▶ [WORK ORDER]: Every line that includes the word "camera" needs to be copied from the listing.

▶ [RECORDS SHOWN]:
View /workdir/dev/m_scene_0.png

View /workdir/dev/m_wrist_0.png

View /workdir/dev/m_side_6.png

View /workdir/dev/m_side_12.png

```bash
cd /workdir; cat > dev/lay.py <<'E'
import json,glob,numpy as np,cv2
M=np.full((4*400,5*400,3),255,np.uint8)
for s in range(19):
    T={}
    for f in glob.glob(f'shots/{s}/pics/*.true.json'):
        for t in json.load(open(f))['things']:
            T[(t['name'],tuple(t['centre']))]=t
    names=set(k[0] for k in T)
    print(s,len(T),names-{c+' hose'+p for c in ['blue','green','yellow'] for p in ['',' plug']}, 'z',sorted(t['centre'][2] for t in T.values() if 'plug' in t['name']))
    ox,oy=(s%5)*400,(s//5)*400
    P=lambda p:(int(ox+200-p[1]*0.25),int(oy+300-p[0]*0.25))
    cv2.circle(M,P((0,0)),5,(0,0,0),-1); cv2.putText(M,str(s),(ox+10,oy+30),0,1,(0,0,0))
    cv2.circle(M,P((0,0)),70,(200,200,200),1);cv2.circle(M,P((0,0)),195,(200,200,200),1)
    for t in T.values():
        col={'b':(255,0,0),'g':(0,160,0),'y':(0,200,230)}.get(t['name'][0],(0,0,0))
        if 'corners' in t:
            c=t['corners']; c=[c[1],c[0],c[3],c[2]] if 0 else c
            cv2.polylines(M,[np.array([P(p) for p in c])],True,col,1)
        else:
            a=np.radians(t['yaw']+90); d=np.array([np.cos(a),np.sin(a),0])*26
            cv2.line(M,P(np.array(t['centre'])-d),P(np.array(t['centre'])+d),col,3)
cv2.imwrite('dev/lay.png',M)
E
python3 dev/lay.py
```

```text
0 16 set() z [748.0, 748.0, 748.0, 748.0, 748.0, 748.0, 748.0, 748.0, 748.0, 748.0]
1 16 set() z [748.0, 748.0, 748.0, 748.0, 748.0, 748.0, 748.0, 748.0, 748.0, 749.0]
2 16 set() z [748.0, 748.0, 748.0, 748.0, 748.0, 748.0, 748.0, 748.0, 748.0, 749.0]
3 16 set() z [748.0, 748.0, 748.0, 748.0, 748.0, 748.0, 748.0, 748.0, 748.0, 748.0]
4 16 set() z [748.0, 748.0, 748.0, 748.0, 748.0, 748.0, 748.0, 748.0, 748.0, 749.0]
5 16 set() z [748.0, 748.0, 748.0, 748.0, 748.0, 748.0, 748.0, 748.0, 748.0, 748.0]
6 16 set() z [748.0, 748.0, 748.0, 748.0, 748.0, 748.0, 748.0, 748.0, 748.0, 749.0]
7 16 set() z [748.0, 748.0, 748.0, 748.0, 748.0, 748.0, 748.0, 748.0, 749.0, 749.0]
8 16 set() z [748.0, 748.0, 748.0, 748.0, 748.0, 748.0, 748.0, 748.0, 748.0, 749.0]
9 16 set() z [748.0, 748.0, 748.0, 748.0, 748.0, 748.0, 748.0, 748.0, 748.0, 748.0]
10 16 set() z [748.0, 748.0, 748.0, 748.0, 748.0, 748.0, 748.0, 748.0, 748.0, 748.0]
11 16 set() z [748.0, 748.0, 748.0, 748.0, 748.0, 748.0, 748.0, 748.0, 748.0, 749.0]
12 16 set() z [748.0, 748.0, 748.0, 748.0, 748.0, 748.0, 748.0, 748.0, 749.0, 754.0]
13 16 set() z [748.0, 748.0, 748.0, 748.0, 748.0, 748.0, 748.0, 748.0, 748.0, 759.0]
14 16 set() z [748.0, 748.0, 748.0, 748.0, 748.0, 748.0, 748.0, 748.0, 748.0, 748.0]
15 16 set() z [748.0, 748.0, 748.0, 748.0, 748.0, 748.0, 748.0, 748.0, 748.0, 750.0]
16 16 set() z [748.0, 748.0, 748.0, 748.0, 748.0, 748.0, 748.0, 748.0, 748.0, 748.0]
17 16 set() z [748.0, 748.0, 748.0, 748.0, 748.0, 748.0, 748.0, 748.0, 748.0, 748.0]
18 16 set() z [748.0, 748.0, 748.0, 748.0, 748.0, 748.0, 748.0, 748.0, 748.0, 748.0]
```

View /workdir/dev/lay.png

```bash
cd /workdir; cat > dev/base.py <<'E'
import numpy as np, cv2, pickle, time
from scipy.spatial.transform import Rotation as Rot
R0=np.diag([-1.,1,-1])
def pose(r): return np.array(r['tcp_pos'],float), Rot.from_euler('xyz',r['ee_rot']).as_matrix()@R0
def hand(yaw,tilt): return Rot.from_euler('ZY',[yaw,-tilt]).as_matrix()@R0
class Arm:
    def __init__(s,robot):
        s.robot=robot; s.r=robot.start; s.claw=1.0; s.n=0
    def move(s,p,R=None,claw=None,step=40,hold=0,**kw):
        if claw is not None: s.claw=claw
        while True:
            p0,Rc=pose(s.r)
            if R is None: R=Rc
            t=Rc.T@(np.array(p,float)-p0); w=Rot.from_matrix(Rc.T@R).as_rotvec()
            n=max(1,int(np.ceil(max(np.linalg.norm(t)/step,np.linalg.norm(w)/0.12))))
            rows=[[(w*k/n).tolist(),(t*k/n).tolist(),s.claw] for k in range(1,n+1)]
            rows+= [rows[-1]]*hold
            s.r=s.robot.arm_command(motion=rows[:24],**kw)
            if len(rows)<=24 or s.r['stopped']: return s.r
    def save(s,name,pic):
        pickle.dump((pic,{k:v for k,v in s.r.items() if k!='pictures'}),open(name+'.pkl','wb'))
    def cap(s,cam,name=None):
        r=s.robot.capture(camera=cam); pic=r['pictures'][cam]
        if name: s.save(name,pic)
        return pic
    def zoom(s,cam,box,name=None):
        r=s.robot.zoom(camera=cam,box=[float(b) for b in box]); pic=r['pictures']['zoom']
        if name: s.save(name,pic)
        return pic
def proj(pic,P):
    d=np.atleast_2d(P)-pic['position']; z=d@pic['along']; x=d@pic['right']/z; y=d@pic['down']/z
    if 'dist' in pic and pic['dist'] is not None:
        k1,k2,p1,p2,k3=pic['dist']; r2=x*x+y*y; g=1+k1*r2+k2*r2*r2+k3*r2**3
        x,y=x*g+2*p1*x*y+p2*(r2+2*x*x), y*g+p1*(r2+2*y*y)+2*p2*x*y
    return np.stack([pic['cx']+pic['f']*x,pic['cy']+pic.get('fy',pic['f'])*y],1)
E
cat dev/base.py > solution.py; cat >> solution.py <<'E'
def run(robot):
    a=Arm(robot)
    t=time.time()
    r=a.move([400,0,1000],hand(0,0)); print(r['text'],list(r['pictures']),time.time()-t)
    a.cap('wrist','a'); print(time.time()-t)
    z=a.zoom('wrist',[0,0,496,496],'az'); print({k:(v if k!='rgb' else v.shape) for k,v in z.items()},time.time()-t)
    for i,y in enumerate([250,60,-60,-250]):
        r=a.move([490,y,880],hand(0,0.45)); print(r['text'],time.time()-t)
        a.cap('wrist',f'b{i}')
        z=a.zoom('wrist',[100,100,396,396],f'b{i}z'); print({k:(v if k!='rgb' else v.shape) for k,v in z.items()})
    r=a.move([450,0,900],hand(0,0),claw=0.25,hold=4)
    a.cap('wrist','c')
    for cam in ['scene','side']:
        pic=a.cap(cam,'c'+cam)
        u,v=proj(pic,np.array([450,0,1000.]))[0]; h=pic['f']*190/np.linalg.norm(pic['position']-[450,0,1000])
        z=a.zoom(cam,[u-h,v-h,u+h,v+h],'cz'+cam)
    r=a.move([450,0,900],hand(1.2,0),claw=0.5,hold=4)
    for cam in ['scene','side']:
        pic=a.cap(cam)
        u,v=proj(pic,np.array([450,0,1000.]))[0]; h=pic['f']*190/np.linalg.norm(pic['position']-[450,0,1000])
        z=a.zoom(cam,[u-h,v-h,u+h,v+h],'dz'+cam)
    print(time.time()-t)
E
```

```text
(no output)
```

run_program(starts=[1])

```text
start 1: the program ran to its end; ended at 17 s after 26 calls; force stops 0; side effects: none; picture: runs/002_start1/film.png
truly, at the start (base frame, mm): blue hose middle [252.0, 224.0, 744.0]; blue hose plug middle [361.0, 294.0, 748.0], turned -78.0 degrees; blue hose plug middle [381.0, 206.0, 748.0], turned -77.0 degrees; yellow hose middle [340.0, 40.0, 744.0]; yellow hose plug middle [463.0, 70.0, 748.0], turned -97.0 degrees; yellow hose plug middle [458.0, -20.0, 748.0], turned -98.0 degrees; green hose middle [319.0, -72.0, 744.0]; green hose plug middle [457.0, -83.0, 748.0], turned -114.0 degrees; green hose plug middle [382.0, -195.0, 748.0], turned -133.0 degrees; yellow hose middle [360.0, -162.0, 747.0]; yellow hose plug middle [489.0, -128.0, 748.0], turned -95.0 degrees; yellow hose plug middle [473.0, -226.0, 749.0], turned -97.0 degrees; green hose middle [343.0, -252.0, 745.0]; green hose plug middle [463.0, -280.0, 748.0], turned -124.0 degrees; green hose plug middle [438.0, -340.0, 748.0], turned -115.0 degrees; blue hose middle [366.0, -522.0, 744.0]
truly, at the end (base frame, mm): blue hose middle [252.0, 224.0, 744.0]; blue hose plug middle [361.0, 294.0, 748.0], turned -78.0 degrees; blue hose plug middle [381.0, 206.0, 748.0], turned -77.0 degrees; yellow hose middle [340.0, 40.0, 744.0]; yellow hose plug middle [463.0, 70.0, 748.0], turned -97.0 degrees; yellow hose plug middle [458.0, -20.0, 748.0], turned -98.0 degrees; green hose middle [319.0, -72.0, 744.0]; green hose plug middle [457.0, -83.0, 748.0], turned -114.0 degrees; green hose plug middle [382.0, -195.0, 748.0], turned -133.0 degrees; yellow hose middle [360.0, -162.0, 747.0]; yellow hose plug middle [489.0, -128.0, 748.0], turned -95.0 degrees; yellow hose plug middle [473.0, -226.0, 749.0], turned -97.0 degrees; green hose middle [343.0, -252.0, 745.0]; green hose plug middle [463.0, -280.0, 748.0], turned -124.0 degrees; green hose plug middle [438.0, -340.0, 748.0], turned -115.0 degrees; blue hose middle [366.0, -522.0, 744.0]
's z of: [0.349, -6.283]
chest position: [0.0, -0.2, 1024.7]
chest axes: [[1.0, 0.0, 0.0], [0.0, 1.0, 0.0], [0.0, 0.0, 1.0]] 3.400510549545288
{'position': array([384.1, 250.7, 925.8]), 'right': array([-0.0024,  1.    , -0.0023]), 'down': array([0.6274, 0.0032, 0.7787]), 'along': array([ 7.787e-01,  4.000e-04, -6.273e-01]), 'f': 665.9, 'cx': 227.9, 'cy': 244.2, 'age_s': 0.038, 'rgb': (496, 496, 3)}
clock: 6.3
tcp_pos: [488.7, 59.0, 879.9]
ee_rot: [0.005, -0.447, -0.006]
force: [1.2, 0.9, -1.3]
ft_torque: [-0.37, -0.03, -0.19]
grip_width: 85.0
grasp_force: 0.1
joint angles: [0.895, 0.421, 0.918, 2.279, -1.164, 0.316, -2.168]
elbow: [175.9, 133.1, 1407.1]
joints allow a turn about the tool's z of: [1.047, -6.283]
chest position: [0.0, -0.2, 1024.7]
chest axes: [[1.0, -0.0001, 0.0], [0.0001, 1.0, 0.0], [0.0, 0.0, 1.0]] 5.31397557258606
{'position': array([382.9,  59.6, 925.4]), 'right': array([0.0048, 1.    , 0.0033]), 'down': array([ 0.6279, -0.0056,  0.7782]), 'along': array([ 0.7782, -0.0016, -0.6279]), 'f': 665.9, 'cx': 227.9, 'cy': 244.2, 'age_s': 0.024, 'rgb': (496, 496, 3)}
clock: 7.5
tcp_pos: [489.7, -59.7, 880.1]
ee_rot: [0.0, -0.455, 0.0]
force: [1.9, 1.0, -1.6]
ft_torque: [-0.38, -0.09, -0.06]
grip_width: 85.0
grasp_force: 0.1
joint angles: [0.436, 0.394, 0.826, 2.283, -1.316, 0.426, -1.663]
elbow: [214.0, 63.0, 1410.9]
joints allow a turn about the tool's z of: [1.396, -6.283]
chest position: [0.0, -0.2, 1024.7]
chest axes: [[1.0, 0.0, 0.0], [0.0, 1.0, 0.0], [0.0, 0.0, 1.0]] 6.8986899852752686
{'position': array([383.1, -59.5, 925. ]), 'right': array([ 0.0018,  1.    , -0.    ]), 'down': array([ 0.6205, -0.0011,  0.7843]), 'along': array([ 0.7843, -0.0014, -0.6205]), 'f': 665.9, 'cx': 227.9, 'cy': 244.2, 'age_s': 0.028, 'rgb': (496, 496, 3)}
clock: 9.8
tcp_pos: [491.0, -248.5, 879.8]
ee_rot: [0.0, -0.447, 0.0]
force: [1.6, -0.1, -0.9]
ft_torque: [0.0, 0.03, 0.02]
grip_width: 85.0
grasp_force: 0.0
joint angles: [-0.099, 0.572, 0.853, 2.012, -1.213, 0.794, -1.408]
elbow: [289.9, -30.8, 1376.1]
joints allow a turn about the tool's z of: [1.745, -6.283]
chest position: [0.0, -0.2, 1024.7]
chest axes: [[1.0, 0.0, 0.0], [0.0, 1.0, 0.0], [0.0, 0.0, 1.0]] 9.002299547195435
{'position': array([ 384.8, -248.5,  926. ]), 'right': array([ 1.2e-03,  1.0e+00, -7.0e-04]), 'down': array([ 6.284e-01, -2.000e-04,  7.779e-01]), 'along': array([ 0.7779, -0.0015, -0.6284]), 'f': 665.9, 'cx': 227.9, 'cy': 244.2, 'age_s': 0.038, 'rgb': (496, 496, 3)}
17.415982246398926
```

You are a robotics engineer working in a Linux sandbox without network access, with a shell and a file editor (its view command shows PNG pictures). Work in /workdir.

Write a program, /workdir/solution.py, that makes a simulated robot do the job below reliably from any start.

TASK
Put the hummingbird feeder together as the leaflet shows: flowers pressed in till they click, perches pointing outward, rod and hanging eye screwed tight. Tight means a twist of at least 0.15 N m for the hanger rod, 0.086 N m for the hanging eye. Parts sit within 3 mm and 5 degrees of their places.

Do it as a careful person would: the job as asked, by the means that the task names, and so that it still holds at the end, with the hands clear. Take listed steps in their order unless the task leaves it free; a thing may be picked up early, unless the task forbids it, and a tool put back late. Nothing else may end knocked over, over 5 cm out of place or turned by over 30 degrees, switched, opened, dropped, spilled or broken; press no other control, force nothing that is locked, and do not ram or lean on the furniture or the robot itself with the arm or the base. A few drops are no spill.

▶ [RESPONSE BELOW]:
        r=s.robot.capture(camera=cam); pic=r['pictures'][cam]
        r=s.robot.zoom(camera=cam,box=[float(b) for b in box]); pic=r['pictures']['zoom']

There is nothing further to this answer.